Crude oil rose a second day in New York after a report showed Hurricane Katrina caused a larger-than- expected decline in U.S. inventories.
Stockpiles fell 6.6 million barrels last week, the Energy department said yesterday, three-times the drop forecast in a Bloomberg survey of analysts. More than half of U.S. Gulf oil output remains shut after last month's storm damaged platforms in an area accounting for 30 percent of U.S. production.
“There's just been too much disruption to too many parts of the whole supply chain,” David Thurtell, commodity strategist at Commonwealth Bank of Australia Ltd. in Sydney said in an interview. “There's a worry that it's going to take longer to get things back.”
Crude oil for October delivery rose as much as 32 cents, or 0.5 percent, to $65.41 a barrel in after-hours electronic trading on the New York Mercantile Exchange. It was at $65.31 at 11:07 a.m. in Singapore. Oil is 50 percent higher than a year ago.
Yesterday, the contract rose $1.98, or 3.1 percent, to $65.09, the highest closing price since Sept. 6. Gains accelerated in the last 45 minutes of trading after a U.S. Minerals Management Service report showed Gulf producers have restored less than 54,000 barrels of daily output this week.

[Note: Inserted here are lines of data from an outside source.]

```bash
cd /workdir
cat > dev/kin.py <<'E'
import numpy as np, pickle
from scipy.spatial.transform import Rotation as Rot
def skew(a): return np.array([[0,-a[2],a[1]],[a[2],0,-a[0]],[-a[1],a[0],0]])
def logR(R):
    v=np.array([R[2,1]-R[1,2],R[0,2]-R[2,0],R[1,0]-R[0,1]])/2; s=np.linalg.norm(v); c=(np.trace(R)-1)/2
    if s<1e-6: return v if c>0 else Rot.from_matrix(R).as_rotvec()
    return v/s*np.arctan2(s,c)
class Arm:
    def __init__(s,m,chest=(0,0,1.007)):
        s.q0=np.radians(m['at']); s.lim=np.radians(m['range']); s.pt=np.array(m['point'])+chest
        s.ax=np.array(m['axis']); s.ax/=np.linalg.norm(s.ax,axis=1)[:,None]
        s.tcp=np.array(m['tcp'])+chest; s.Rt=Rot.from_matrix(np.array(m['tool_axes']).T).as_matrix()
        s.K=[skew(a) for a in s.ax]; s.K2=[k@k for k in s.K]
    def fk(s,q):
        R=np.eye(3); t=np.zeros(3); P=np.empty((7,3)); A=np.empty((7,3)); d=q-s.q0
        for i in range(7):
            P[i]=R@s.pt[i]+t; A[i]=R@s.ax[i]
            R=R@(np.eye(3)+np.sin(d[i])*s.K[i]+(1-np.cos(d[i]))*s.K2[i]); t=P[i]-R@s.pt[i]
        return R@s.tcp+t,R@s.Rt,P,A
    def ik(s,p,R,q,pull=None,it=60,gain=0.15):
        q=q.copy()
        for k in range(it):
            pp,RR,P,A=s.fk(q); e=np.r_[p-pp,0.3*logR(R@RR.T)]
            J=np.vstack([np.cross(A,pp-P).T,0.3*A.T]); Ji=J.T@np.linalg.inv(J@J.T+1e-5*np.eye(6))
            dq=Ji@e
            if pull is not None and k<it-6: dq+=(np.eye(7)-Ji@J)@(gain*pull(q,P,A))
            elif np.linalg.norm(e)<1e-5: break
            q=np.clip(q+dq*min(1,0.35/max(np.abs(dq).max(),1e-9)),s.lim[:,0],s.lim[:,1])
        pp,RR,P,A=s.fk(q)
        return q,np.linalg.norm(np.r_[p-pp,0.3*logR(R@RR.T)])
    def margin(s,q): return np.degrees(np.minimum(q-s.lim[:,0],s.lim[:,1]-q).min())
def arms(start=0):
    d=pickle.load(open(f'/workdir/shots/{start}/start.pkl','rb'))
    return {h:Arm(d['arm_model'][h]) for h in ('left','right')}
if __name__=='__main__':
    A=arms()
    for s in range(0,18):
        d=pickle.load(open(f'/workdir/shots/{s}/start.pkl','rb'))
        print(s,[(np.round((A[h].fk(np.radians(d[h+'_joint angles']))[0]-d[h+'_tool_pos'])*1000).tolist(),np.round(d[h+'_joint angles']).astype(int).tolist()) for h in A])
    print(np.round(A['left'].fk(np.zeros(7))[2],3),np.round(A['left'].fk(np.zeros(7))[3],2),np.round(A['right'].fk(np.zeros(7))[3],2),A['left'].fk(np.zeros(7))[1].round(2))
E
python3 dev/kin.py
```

Output in the Gulf was 56 percent below normal yesterday, barely changed from the day before, a government report showed. Katrina has halted a total of 20.5 million barrels of oil output since the hurricane entered the Gulf on Aug. 26.
Oil futures have declined 8 percent since touching a record $70.85 a barrel on Aug. 30, reports Bloomberg.
But dealers said the data also revealed a decline in U.S. gasoline demand that might portend a scaling back by U.S. drivers at the pump after the Aug. 29 hurricane pushed U.S. retail gasoline to $3 a gallon.
"Gasoline consumption fell. That suggests one of two things. First is the economy in worse shape than we thought or the high oil prices are starting to be affected by demand destruction," said Bill O'Grady, director of futures research at A.G. Edwards in St. Louis.
Evidence of waning global fuel demand growth has helped drag crude down from its $70.85 record a fortnight ago.
"The demand side of the oil equation is weakening, with the U.S. standing as the last bastion of growth," said a report by Credit Suisse First Boston.
Traders are calculating the impact of the likely closure for months of at least three U.S. Gulf refineries after Katrina against the emergency release of oil by the International Energy Agency.
The U.S. Environmental Protection Agency continued its relaxation of some clean air requirements, hoping to lessen the chance of fuel shortages after Hurricane Katrina. The EPA on Wednesday said gasoline that evaporates faster than normal can be sold in California through Oct. 31, in eastern Texas through Oct. 1 and in Phoenix, Arizona through Sept. 30.